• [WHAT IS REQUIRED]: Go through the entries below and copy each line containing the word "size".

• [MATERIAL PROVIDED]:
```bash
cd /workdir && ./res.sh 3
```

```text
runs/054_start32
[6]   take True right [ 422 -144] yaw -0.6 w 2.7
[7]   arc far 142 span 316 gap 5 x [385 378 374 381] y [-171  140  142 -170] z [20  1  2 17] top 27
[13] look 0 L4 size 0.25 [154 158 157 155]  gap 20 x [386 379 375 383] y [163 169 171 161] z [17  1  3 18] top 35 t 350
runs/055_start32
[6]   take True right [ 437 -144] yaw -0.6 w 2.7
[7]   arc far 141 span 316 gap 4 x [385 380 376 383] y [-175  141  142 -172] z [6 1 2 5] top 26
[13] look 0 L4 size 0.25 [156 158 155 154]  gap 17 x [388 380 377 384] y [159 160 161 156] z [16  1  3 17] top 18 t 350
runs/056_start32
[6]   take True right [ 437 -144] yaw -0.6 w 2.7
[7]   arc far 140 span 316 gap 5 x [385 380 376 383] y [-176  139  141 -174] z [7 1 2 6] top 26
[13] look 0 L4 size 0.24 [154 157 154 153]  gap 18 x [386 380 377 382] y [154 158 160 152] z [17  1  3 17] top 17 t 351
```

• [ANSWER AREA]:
[13] look 0 L4 size 0.25 [154 158 157 155]  gap 20 x [386 379 375 383] y [163 169 171 161] z [17  1  3 18] top 35 t 350
[13] look 0 L4 size 0.25 [156 158 155 154]  gap 17 x [388 380 377 384] y [159 160 161 156] z [16  1  3 17] top 18 t 350
[13] look 0 L4 size 0.24 [154 157 154 153]  gap 18 x [386 380 377 382] y [154 158 160 152] z [17  1  3 17] top 17 t 351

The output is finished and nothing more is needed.